Publications
"A Quick and Easy Recipe for Hypergunk," Australasian Journal of Philosophy, forthcoming.
"Labyrinth of Continua," Philosophia Mathematica, forthcoming.
"Infinitesimal Comparisons: Homomorphisms between Giordano’s Ring and the Hyperreal Field," Notre Dame Journal of Formal Logic, forthcoming
"Zeno's Arrow and the Infinitesimal Calculus," Synthese, Vol. 192, No. 5, May 2015, doi: 10.1007/s11229-014-0620-1
"Parts of Singletons," with Ben Caplan and Chris Tillman, Journal of Philosophy, Vol. CVII, No. 10, Oct 2010, (click to download)
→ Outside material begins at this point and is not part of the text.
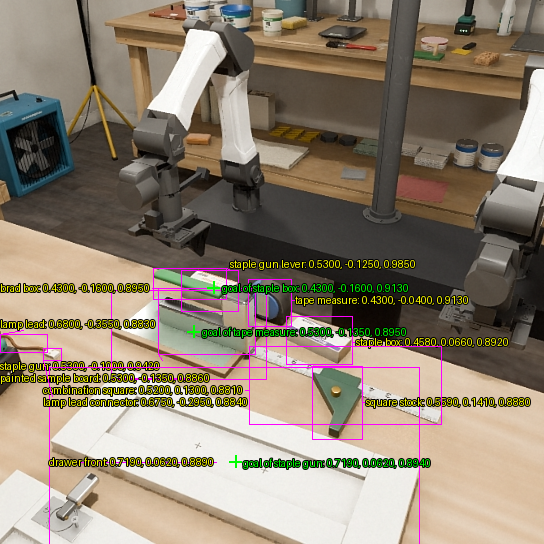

"A Scientific Enterprise?: Penelope Maddy’s Second Philosophy," with Stewart Shapiro, Philosophia Mathematica, Vol. 17, No. 2, 2009, (click to download)
Presentations
"Locating Success and Failure in Applying Nonstandard Analysis to Euler's Introductio," Joint International Meeting of the American Mathematical Society and the Israeli Mathematical Union, special session on history and philosophy of mathematics, Bar-Ilan University, 2014
"The Labyrinth of the Continuum," Kenyon College, 2013
"A 'Non-standard Analysis' of Euler's Introductio in Analysin Infinitorum,'' Midwestern Philosophy of Mathematics Workshop, Notre Dame, 2012
"Parts of Singletons," with Ben Caplan and Chris Tillman, APA Pacific Division Meeting, 2010
Honors
Early Career Survey Article Competition, Philosophia Mathematica (One of Six Winners), 2013
Dissertation Abstract
Infinitesimals for Metaphysics: Consequences for the Ontologies of Space and Time
In my dissertation, I defend unorthodox conceptions of the continuum as both conceptually viable and philosophically fruitful. In the first chapter, I argue that the orthodox conception of the continuum---which comes to us from Georg Cantor and Richard Dedekind, and which uses the real numbers as a model---doesn't satisfy all of our intuitions about the continuum; indeed, none of the conceptions of the continuum does. This opens up conceptual room for my defense of unorthodox conceptions of the continuum. In the second chapter, I argue that an unorthodox conception of continuum, one that is based on the infinitesimals---numbers that are as small as infinity is large---provides a novel solution to what I call the "problem of contact," which is that pairs of material bodies with certain topological profiles are unable to touch without counterintuitive consequences. My solution accounts for the possibility that material bodies can come into contact regardless of their topological profiles. In the third chapter, I argue that two other unorthodox conceptions of the continuum can provide the basis for a solution to Zeno's paradox of the arrow; specifically, I argue that the present moment is infinitesimally extended in time. Given that the orthodox conception of the continuum conflicts with our intuitions and that the unorthodox conceptions can be usefully deployed in philosophical debates, I conclude that the unorthodox conceptions should be granted equal consideration in solving relevant philosophical puzzles.
Thesis Abstract (for MSc)
Internal Set Theory and Euler's Introductio in Analysin Infinitorum
In Leonhard Euler's seminal work Introductio in Analysin Infinitorum (1748), he readily used infinite numbers and infinitesimals in many of his proofs. We aim to reformulate a group of proofs from the Introductio using concepts and techniques from Abraham Robinson's celebrated Nonstandard Analysis (NSA); in particular, we will use Internal Set Theory, Edward Nelson's distinctive version of NSA. We will specifically examine Euler's proofs of the Euler formula, the Euler product, the Wallis product and the divergence of the harmonic series. All of these results have been proved in subsequent centuries using epsilontic (ε-δ) arguments. In some cases, the epsilontic arguments differ significantly from Euler's original proofs. We will compare and contrast the epsilontic proofs with those we have developed by following Euler more closely through NSA. We claim that NSA possesses the tools to provide appropriate proxies of some--but not all--of the inferential moves found in the Introductio.